Pros
Pfizer had amazing resources both in terms of financial resources and in terms of expertise within the company. Also, it was incredibly supportive of working women (or at least, my own managers certainly were), with many women (and men) being part-time or flex-time. This enabled people to have balanced family lives, and when their children needed them less, it was possible to "gear up" and take on positions of greater responsibility (one wasn't stuck on a mommy track forever). This resulted in a happy, loyal, productive workforce--at least until the site was closed. It was really great working there while it lasted.
Kontras
Now that I'm in a startup, I recognize that Pfizer suffered from a very large bureaucracy that really added inertia to all kinds of things...everything from clinical trial design to contracting to...really everything. For example, now (in a startup) I can obtain contracts myself within 2 minutes; at Pfizer it took days.
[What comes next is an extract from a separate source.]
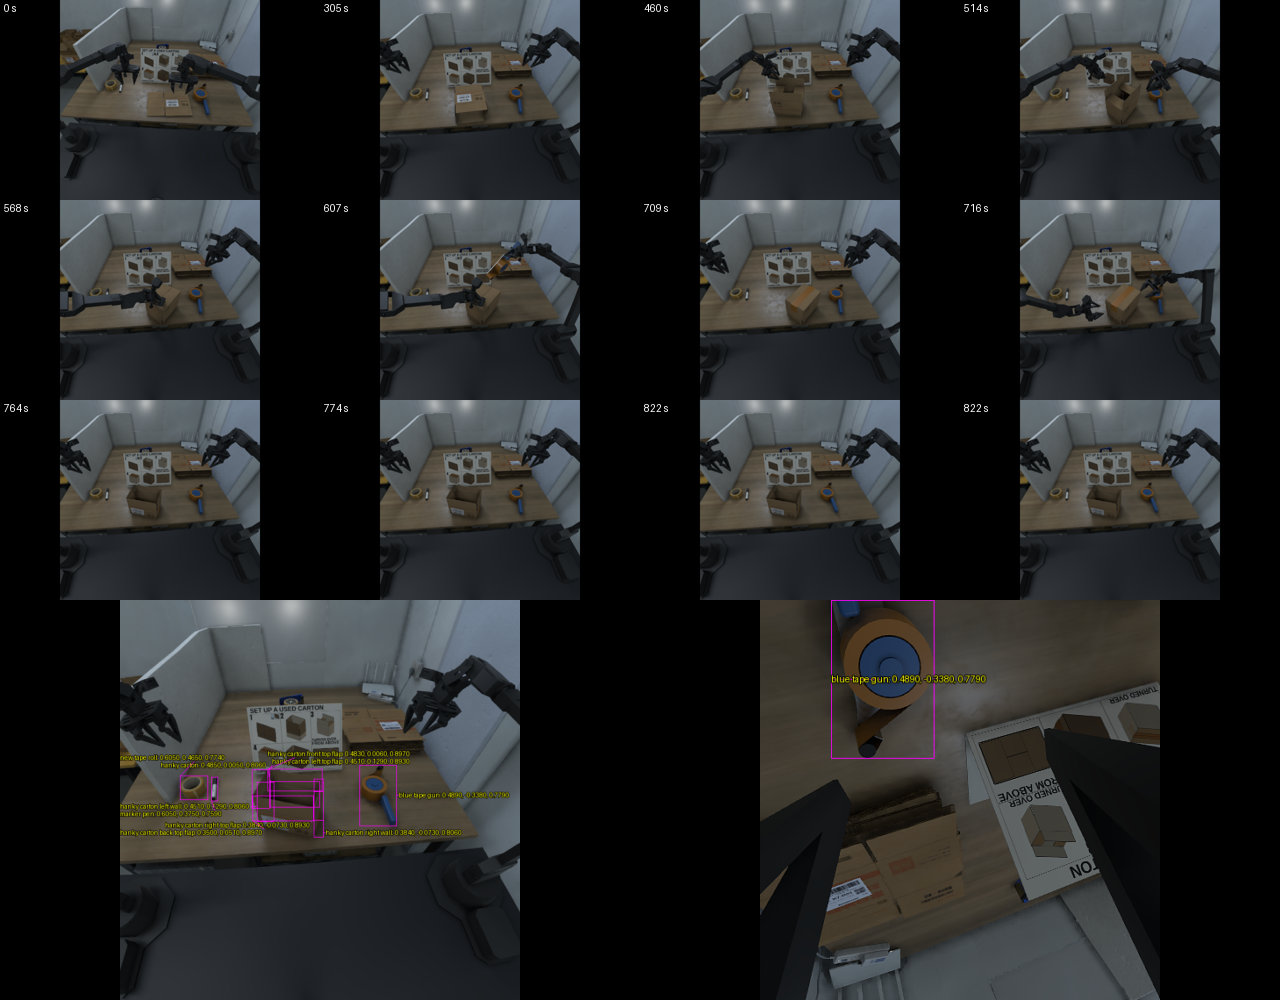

Sometimes a contract-in-progress at Pfizer would disappear into a black hole (such as Legal review) for weeks, and there would be nothing I could do to shake it loose. That just doesn't happen in a startup. Another thing that really decreased morale was that it was apparent that some sites at Pfizer (Pfizer had lots of sites...fewer now) were "more equal" than others, sometimes treating those at other sites like merely "hands" and not valuing their potentially intelligent input. At an extreme, this hierarchical posturing would result sometimes in an incorrect decision (e.g., a study design) being implemented because of intersite politics: if the incorrect decision came from a "more equal" site, those from that site might be less likely to listen to critiques from colleagues at the "less equal" site. In such situations, eventually the colleagues at the "less equal" site, being told enough times to shut up and just do what they're told, would give up and just become the well-paid automatons that apparently the company wanted....or leave the project.